The gedolei Eretz Yisrael have often supported and encouraged protests against the public desecration of Shabbos, arguing that although the specific commandment of reproof (tochacha) may not apply to those who are not observant,[5] protests are nevertheless imperative in order to stem the rampant and systemic violation of Shabbos[6] and to impress upon ourselves and our children the severity of Shabbos desecration.[7]

The question of whether damage and destruction of property in the course of such demonstrations can be justified is less clear. The Talmud relates that R’ Ada bar Ahava, in an act that epitomizes the great mesirus nefesh of earlier generations, once tore off an inappropriate garment from a woman he mistakenly believed to be Jewish, and he was fined four hundred zuz when it turned out that she was not. Some poskim adduce this as precedent for the legitimacy of the use of force (even by a private citizen, as opposed to an institution such as a bais din) in the course of forestalling sin.[8] One noteworthy example of this argument is from R’ Avraham Weinfeld, who justifies the spilling out by a vigilante of the milk delivery of a yeshiva elementary school that persisted in serving its students chalav stam despite repeated appeals by G-d-fearing individuals that it refrain from doing so.[9] These discussions, however, primarily concern the destruction of property that is actually being used in the course of sin, and where sin is prevented by its destruction. The deterrence of sin by the destruction of property not directly involved in the sinful activity is much more problematic, and Rav Weinfeld indeed concludes (based on an earlier ruling of Maharshal) that such an act is only permitted to an outstanding individual with a sterling reputation for acting solely for the sake of Heaven, and not to ordinary people.[10]

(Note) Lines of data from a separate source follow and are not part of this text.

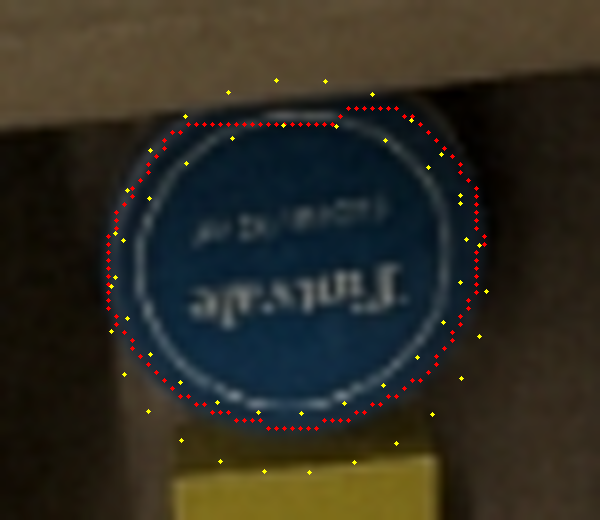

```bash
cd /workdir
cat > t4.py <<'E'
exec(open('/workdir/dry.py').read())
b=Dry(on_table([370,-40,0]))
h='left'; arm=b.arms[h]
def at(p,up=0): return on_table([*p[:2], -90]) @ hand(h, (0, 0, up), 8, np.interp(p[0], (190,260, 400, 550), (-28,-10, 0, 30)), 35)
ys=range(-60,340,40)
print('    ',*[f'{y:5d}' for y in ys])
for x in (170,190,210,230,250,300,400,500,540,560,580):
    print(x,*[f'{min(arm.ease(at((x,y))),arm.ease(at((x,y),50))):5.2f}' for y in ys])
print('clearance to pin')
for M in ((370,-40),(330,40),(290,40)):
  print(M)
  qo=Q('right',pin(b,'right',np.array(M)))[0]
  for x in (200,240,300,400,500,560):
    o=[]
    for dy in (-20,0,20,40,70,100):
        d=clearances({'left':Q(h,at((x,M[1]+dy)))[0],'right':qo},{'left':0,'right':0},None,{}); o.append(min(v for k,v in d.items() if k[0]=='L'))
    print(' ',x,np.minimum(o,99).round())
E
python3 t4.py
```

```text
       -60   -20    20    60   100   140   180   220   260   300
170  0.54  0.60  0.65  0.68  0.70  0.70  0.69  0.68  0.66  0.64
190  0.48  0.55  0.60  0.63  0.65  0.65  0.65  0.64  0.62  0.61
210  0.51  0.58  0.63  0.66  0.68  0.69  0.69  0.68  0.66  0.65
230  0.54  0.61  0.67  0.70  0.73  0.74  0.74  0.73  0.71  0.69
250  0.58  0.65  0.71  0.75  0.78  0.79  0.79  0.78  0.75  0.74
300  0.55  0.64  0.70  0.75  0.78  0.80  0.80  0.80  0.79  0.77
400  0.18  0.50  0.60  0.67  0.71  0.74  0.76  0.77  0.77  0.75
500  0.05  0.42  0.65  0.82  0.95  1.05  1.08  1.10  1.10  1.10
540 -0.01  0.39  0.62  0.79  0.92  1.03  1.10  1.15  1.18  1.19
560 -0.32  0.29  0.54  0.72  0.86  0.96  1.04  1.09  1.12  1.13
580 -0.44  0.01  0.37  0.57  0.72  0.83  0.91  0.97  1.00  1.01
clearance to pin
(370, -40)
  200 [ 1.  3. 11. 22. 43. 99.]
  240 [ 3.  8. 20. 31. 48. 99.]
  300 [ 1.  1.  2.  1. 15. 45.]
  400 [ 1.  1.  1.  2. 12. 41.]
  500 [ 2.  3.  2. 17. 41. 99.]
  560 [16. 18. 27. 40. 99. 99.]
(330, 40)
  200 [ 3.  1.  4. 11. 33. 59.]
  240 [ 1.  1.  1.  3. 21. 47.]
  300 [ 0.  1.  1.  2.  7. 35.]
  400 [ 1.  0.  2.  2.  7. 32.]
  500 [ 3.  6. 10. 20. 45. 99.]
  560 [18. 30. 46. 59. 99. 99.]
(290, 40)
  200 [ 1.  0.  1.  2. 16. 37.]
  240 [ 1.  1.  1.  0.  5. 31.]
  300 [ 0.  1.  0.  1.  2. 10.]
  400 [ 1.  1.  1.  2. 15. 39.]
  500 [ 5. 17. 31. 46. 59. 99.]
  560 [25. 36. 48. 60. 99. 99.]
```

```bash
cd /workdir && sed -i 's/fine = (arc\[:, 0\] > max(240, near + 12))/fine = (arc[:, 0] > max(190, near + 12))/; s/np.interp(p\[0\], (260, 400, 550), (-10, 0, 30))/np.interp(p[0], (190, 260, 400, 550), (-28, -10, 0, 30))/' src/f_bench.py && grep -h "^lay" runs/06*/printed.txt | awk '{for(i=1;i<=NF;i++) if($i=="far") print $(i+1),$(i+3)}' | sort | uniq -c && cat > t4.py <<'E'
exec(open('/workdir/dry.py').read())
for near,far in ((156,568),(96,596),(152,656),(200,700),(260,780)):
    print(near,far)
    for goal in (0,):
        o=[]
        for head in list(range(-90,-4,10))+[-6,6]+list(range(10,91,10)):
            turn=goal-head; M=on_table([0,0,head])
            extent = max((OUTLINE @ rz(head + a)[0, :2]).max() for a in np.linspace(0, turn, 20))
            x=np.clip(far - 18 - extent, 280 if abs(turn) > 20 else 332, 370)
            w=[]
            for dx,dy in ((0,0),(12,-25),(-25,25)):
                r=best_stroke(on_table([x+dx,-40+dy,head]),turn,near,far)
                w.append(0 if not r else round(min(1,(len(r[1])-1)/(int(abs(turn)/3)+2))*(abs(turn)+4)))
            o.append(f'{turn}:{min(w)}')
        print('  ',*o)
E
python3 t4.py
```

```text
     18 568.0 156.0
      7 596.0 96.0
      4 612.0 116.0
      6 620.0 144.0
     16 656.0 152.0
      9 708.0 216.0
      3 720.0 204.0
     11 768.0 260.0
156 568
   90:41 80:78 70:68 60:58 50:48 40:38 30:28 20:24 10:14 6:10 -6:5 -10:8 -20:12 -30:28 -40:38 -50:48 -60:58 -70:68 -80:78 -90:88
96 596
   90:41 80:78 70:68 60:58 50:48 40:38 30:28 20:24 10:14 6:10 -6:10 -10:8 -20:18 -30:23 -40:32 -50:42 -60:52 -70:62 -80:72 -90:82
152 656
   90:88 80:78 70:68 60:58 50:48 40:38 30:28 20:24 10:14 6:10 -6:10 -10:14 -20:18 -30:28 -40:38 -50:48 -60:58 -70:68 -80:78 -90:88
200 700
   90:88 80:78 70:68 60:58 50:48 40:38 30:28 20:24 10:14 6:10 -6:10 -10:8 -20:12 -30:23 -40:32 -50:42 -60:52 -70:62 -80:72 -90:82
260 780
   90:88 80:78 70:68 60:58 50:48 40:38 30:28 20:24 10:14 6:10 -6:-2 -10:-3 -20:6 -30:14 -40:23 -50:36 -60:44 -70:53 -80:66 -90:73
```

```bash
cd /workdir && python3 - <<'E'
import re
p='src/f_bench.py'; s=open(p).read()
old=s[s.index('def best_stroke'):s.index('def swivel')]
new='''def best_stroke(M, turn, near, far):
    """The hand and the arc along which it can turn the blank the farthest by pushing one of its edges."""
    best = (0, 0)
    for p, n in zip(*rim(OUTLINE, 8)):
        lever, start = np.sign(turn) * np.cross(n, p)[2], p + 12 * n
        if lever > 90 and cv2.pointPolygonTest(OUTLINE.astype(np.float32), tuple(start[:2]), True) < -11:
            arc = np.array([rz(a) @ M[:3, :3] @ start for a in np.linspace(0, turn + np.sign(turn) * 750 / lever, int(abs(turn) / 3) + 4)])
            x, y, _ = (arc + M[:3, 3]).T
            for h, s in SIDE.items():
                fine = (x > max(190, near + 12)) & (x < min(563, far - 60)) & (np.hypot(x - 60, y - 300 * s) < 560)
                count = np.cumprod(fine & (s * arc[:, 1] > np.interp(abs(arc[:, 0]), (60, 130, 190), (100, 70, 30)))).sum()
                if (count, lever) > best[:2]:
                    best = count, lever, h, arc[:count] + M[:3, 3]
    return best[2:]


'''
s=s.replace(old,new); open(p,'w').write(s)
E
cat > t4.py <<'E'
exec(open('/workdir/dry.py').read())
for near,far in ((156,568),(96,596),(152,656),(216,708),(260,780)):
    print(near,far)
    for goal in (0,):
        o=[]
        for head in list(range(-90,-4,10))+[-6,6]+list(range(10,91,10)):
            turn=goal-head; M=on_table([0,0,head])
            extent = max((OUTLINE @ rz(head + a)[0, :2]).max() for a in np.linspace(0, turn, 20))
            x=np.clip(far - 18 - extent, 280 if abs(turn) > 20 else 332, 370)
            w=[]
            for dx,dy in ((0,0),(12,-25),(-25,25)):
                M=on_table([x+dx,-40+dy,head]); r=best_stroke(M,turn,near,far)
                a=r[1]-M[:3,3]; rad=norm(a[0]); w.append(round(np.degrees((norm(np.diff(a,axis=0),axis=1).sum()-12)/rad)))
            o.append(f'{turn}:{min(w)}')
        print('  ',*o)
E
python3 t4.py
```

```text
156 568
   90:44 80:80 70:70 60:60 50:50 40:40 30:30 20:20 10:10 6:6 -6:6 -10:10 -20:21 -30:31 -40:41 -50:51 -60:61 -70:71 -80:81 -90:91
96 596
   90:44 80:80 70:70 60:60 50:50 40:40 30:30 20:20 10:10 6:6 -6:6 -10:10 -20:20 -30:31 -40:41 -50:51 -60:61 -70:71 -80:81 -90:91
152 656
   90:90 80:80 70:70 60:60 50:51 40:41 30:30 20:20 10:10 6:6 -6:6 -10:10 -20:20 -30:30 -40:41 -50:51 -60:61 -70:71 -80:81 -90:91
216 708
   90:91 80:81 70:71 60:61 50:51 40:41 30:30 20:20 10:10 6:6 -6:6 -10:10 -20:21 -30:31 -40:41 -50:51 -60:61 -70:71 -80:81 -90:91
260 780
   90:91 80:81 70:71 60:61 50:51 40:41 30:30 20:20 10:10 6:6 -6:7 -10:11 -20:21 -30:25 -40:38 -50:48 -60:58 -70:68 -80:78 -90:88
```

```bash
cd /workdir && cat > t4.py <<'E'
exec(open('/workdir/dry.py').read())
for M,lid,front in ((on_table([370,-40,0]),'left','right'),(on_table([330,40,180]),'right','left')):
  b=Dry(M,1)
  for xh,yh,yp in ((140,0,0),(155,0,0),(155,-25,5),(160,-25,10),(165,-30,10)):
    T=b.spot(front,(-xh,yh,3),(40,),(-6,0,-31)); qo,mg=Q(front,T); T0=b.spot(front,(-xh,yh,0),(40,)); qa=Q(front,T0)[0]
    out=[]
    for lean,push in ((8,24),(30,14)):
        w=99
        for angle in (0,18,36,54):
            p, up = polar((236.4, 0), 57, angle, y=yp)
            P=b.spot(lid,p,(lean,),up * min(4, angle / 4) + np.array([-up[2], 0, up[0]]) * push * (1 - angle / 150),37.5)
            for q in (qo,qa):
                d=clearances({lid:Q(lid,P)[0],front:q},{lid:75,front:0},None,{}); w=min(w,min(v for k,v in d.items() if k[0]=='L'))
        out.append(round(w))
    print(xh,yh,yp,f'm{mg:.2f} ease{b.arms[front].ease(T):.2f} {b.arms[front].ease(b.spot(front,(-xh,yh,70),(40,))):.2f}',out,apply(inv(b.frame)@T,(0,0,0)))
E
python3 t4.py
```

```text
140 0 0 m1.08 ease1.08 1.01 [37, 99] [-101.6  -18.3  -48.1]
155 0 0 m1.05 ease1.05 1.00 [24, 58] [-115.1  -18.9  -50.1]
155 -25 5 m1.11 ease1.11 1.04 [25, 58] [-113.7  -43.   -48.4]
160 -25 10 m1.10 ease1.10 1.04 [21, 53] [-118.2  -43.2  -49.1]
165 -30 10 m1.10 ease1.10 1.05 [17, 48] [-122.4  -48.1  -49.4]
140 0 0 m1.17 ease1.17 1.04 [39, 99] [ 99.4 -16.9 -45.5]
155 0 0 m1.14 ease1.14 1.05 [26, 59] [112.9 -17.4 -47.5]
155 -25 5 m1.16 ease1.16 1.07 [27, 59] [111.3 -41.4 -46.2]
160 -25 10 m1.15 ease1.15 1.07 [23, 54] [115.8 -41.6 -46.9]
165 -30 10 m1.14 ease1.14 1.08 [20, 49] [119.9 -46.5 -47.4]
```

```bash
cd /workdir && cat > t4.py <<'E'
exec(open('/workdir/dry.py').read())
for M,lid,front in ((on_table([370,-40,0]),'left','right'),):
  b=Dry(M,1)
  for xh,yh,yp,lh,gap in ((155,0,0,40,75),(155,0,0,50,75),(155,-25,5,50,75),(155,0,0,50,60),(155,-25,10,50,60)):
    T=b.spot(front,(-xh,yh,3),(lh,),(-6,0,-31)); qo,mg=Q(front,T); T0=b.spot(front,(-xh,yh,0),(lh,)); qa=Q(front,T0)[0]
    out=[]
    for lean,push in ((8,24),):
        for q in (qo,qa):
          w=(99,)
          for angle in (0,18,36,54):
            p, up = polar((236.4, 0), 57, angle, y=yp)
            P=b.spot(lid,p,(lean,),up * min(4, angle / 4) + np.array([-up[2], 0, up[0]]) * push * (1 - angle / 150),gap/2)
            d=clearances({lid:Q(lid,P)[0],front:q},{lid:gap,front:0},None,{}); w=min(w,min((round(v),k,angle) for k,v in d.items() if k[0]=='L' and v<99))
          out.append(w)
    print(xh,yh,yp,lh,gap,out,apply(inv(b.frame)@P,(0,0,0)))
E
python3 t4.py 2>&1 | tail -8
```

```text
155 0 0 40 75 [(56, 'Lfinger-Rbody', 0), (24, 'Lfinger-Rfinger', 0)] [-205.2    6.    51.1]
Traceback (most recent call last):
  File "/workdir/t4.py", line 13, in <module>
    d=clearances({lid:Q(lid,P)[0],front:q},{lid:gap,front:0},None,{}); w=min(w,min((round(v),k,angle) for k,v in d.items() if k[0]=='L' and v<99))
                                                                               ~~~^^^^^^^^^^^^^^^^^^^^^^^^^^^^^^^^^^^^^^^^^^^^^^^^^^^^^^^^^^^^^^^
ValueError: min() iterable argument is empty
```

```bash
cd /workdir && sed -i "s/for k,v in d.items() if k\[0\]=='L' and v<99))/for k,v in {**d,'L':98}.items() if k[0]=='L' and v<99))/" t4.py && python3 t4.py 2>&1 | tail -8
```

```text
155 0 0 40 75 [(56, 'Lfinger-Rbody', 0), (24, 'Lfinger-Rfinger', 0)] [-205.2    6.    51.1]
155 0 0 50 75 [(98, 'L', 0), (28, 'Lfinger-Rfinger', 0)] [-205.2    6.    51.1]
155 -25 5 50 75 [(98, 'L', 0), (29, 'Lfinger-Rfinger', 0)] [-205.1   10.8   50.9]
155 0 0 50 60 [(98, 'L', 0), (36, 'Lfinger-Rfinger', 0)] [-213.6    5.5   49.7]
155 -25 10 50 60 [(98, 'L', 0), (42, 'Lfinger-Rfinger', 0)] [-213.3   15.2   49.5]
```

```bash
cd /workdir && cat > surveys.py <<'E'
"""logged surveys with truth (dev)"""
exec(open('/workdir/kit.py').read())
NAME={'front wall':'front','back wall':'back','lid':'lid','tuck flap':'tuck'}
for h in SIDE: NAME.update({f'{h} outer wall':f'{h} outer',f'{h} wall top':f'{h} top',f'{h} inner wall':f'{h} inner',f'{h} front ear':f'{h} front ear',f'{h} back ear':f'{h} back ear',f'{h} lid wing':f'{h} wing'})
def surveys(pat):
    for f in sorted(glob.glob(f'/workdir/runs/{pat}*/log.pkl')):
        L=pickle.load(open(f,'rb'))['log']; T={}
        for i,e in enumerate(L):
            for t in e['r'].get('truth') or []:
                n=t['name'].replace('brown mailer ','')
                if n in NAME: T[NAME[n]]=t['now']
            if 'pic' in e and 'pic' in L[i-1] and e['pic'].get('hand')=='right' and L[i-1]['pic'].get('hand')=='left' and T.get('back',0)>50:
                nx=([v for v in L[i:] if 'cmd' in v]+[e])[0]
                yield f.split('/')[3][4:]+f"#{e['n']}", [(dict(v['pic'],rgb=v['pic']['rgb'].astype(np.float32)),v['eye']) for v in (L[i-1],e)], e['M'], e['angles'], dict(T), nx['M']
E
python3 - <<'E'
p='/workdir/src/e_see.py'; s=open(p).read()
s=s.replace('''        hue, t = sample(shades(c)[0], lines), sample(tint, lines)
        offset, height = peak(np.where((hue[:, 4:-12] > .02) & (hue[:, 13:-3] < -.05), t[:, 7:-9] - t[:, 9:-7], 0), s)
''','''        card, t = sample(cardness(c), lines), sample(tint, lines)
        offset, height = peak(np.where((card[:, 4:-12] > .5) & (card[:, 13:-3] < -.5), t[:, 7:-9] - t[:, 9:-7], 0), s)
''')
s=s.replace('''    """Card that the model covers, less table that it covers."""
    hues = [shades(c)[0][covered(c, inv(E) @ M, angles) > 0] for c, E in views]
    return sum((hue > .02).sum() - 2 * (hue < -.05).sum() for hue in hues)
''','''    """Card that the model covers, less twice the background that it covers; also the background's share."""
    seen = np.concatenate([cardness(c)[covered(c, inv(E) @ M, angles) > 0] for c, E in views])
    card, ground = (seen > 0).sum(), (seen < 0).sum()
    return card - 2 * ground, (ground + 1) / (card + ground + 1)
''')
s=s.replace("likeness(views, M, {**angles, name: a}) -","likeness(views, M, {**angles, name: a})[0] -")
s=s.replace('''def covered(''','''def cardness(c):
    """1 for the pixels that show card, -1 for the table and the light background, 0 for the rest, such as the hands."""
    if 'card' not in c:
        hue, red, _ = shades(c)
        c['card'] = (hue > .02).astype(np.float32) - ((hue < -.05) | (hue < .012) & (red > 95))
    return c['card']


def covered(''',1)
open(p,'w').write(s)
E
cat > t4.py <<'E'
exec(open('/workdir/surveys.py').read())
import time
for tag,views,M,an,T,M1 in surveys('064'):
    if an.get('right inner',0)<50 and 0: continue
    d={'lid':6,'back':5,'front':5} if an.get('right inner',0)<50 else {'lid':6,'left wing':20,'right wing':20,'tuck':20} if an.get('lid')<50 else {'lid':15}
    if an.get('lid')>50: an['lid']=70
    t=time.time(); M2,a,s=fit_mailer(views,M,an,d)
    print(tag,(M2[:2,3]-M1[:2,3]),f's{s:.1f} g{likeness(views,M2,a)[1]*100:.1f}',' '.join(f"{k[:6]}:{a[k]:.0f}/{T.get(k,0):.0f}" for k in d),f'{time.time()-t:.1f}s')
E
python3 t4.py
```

[1] Rosh Hashanah 19a, Ta’anis 18a

[2]Shu”t Bnei Vanim cheilek 2 siman 51.

[3]Hapardes Year 50 Issue 10 (Tammuz 5736) p. 3.

[4]Shu”t Igros Moshe Y.D. cheilek 2 siman 150 “Ha’revi’is.

[5]See also Shu”t Teshuvos V’hanhagos cheilek 5 siman 399; R’ Moshe Malka, Hafganos Umachsomei Rechov B’Shabbos, in Techumin, Vol. 7 pp. 107-113

[6]Kovetz Teshuvos cheilek 4 siman 35; Shu”t Teshuvos V’hanhagos cheilek 1 siman 842.

[7]Teshuvos V’hanhagos ibid.

[8]Teshuvos V’hanhagos cheilek 1 siman 368; Shu”t Salmas Chaim (Jerusalem 5767), hilchos aveidah, gezeilah, u’nezikin, simanim 48 and 50.

[9]Shu”t Lev Avraham siman 75.

[10]Cf. R’ Dror Harari, Ha’im Mutar Lehash’chis Rechush Bizman Hafganah, in Hasevivah Bahalacha Uvamachshavah, pp. 289-296.